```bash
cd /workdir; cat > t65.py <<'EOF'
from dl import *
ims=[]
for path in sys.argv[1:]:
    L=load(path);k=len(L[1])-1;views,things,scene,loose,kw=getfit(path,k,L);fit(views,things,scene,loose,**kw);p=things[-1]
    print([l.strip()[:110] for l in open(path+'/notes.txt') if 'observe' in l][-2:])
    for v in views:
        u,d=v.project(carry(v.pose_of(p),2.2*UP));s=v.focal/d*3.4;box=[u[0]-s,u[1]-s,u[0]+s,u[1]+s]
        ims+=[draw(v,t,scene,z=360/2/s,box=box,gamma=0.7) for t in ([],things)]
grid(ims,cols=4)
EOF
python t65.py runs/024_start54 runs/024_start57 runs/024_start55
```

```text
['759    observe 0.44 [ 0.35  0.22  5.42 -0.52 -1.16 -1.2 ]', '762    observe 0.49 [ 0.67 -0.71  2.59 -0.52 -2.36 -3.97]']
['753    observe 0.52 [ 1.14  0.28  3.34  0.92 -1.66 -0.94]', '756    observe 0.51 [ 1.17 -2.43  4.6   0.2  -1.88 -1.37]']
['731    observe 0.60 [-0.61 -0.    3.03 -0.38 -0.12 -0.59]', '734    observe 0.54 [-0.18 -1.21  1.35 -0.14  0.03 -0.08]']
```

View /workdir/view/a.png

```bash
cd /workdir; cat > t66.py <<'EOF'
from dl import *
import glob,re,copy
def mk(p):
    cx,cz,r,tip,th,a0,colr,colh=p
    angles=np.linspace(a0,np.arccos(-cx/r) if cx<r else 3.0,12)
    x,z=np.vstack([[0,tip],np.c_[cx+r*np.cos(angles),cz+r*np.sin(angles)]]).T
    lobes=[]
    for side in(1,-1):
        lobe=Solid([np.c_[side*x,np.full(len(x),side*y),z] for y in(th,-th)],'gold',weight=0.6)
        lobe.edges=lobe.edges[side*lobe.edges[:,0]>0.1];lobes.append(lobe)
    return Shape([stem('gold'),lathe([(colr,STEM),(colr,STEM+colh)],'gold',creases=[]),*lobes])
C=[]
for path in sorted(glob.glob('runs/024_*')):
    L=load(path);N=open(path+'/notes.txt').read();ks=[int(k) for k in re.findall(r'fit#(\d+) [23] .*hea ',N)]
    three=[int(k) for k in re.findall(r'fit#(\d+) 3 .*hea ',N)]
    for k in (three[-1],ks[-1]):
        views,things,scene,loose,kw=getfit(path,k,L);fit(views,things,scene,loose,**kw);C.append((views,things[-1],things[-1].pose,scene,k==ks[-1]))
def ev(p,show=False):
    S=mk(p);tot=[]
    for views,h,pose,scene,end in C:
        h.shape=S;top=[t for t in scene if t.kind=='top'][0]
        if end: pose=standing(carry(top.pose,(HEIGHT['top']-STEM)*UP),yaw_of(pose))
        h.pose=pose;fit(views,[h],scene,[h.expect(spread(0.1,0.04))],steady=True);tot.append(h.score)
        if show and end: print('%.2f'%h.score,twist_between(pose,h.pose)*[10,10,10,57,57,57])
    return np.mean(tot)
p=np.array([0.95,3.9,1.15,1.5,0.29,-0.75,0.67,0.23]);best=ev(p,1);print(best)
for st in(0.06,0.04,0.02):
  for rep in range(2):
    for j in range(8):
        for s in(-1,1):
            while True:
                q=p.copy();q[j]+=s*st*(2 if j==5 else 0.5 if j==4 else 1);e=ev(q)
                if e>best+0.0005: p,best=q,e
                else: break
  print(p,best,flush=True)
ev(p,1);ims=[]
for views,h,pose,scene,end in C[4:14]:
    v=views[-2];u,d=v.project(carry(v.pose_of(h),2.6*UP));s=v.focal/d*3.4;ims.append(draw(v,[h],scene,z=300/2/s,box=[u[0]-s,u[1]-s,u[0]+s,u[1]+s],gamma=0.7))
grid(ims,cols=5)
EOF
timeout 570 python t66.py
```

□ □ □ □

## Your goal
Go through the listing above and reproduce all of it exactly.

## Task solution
```bash
cd /workdir; cat > t65.py <<'EOF'
from dl import *
ims=[]
for path in sys.argv[1:]:
    L=load(path);k=len(L[1])-1;views,things,scene,loose,kw=getfit(path,k,L);fit(views,things,scene,loose,**kw);p=things[-1]
    print([l.strip()[:110] for l in open(path+'/notes.txt') if 'observe' in l][-2:])
    for v in views:
        u,d=v.project(carry(v.pose_of(p),2.2*UP));s=v.focal/d*3.4;box=[u[0]-s,u[1]-s,u[0]+s,u[1]+s]
        ims+=[draw(v,t,scene,z=360/2/s,box=box,gamma=0.7) for t in ([],things)]
grid(ims,cols=4)
EOF
python t65.py runs/024_start54 runs/024_start57 runs/024_start55
```

```text
['759    observe 0.44 [ 0.35  0.22  5.42 -0.52 -1.16 -1.2 ]', '762    observe 0.49 [ 0.67 -0.71  2.59 -0.52 -2.36 -3.97]']
['753    observe 0.52 [ 1.14  0.28  3.34  0.92 -1.66 -0.94]', '756    observe 0.51 [ 1.17 -2.43  4.6   0.2  -1.88 -1.37]']
['731    observe 0.60 [-0.61 -0.    3.03 -0.38 -0.12 -0.59]', '734    observe 0.54 [-0.18 -1.21  1.35 -0.14  0.03 -0.08]']
```

View /workdir/view/a.png

```bash
cd /workdir; cat > t66.py <<'EOF'
from dl import *
import glob,re,copy
def mk(p):
    cx,cz,r,tip,th,a0,colr,colh=p
    angles=np.linspace(a0,np.arccos(-cx/r) if cx<r else 3.0,12)
    x,z=np.vstack([[0,tip],np.c_[cx+r*np.cos(angles),cz+r*np.sin(angles)]]).T
    lobes=[]
    for side in(1,-1):
        lobe=Solid([np.c_[side*x,np.full(len(x),side*y),z] for y in(th,-th)],'gold',weight=0.6)
        lobe.edges=lobe.edges[side*lobe.edges[:,0]>0.1];lobes.append(lobe)
    return Shape([stem('gold'),lathe([(colr,STEM),(colr,STEM+colh)],'gold',creases=[]),*lobes])
C=[]
for path in sorted(glob.glob('runs/024_*')):
    L=load(path);N=open(path+'/notes.txt').read();ks=[int(k) for k in re.findall(r'fit#(\d+) [23] .*hea ',N)]
    three=[int(k) for k in re.findall(r'fit#(\d+) 3 .*hea ',N)]
    for k in (three[-1],ks[-1]):
        views,things,scene,loose,kw=getfit(path,k,L);fit(views,things,scene,loose,**kw);C.append((views,things[-1],things[-1].pose,scene,k==ks[-1]))
def ev(p,show=False):
    S=mk(p);tot=[]
    for views,h,pose,scene,end in C:
        h.shape=S;top=[t for t in scene if t.kind=='top'][0]
        if end: pose=standing(carry(top.pose,(HEIGHT['top']-STEM)*UP),yaw_of(pose))
        h.pose=pose;fit(views,[h],scene,[h.expect(spread(0.1,0.04))],steady=True);tot.append(h.score)
        if show and end: print('%.2f'%h.score,twist_between(pose,h.pose)*[10,10,10,57,57,57])
    return np.mean(tot)
p=np.array([0.95,3.9,1.15,1.5,0.29,-0.75,0.67,0.23]);best=ev(p,1);print(best)
for st in(0.06,0.04,0.02):
  for rep in range(2):
    for j in range(8):
        for s in(-1,1):
            while True:
                q=p.copy();q[j]+=s*st*(2 if j==5 else 0.5 if j==4 else 1);e=ev(q)
                if e>best+0.0005: p,best=q,e
                else: break
  print(p,best,flush=True)
ev(p,1);ims=[]
for views,h,pose,scene,end in C[4:14]:
    v=views[-2];u,d=v.project(carry(v.pose_of(h),2.6*UP));s=v.focal/d*3.4;ims.append(draw(v,[h],scene,z=300/2/s,box=[u[0]-s,u[1]-s,u[0]+s,u[1]+s],gamma=0.7))
grid(ims,cols=5)
EOF
timeout 570 python t66.py
```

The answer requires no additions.